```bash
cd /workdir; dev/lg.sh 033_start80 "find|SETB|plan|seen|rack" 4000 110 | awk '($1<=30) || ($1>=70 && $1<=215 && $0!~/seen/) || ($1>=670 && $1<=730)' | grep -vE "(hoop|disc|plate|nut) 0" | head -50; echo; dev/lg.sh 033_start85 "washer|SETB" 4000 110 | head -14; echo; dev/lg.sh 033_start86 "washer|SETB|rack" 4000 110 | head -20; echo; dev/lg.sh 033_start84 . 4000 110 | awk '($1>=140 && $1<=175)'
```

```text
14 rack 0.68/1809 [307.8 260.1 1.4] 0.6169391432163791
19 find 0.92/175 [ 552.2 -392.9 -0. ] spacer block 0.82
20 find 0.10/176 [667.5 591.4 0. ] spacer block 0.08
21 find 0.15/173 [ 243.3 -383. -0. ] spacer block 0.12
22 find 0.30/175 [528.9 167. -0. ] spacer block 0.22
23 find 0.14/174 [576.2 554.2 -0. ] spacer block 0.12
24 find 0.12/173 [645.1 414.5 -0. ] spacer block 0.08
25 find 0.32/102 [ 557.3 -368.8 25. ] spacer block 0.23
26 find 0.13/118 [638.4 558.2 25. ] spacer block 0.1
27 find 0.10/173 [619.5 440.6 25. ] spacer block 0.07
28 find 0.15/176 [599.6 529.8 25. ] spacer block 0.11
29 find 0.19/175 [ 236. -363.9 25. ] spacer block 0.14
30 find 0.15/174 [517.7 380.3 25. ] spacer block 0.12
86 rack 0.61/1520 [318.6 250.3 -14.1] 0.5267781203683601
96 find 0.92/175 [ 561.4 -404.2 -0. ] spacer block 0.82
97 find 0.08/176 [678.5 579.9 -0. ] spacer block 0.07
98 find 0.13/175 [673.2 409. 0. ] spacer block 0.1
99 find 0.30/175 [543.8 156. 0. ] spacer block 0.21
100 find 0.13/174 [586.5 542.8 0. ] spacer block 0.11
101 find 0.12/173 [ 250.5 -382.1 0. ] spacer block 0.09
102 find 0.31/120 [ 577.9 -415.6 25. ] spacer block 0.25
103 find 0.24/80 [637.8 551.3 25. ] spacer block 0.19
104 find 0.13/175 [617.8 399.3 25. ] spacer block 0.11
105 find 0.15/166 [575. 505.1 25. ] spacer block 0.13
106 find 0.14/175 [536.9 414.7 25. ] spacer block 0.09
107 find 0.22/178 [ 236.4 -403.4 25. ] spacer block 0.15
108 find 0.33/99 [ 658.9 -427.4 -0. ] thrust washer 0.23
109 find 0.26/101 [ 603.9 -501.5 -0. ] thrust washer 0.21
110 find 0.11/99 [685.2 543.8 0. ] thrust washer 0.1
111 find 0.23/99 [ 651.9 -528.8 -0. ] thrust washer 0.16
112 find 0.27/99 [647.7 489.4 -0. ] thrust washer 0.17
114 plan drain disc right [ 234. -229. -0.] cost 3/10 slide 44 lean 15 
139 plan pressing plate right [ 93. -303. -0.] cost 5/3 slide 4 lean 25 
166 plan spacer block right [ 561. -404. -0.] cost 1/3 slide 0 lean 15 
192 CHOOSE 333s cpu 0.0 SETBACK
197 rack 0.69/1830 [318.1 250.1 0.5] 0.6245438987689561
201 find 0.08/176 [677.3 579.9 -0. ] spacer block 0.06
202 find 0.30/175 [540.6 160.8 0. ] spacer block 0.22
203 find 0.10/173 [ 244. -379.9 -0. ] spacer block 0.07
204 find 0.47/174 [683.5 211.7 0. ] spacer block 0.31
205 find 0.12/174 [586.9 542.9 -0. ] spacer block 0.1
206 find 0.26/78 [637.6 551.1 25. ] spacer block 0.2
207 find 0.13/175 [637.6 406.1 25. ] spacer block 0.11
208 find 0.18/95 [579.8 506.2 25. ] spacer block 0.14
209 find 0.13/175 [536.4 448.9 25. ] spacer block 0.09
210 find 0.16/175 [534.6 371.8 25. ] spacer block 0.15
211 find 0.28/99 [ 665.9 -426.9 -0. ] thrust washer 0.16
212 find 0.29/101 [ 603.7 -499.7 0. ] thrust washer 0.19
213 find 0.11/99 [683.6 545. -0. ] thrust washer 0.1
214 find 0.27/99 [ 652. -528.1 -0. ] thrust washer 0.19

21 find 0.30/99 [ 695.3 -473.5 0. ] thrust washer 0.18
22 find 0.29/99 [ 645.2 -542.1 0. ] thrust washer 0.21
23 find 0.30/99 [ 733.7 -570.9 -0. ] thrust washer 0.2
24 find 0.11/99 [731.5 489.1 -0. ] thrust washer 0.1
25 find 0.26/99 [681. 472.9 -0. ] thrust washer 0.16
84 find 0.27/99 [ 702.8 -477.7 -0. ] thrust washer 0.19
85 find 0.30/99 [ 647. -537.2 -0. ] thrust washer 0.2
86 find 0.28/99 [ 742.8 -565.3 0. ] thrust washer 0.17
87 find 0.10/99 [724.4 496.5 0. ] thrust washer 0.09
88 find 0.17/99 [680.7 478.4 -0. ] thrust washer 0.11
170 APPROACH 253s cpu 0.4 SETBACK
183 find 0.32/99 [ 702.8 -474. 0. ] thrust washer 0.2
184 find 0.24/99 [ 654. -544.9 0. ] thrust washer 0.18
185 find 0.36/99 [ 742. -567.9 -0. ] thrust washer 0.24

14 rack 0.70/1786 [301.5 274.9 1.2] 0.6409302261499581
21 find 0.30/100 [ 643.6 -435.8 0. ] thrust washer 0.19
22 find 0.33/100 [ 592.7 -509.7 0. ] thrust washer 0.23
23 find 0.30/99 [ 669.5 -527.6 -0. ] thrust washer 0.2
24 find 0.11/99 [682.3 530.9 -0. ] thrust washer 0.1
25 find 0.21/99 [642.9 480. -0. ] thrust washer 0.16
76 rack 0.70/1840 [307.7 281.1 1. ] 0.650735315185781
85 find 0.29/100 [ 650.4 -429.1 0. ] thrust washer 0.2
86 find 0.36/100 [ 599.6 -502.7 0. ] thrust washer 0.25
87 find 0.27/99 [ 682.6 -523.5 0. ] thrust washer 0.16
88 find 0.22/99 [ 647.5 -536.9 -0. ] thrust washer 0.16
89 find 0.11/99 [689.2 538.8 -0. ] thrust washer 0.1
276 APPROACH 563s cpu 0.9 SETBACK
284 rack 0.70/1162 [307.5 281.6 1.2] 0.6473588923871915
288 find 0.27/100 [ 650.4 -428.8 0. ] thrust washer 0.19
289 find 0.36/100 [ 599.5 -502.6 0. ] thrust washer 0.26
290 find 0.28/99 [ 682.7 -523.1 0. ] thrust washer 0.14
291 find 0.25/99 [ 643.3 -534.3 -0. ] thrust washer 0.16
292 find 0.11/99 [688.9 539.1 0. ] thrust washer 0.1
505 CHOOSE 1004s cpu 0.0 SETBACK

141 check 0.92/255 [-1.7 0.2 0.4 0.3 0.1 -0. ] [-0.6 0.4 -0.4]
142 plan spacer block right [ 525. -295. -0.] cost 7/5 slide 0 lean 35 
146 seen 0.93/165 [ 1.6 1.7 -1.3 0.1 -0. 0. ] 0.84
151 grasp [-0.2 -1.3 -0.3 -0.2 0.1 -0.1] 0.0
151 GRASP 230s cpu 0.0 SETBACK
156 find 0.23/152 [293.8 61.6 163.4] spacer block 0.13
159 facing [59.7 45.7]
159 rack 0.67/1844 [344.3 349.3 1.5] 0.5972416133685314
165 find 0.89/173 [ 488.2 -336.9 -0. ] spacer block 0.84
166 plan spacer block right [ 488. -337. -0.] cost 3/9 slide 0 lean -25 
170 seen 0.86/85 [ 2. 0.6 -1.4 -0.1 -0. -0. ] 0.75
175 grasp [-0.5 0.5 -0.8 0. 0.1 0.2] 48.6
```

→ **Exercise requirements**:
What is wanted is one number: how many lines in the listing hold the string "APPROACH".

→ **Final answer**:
2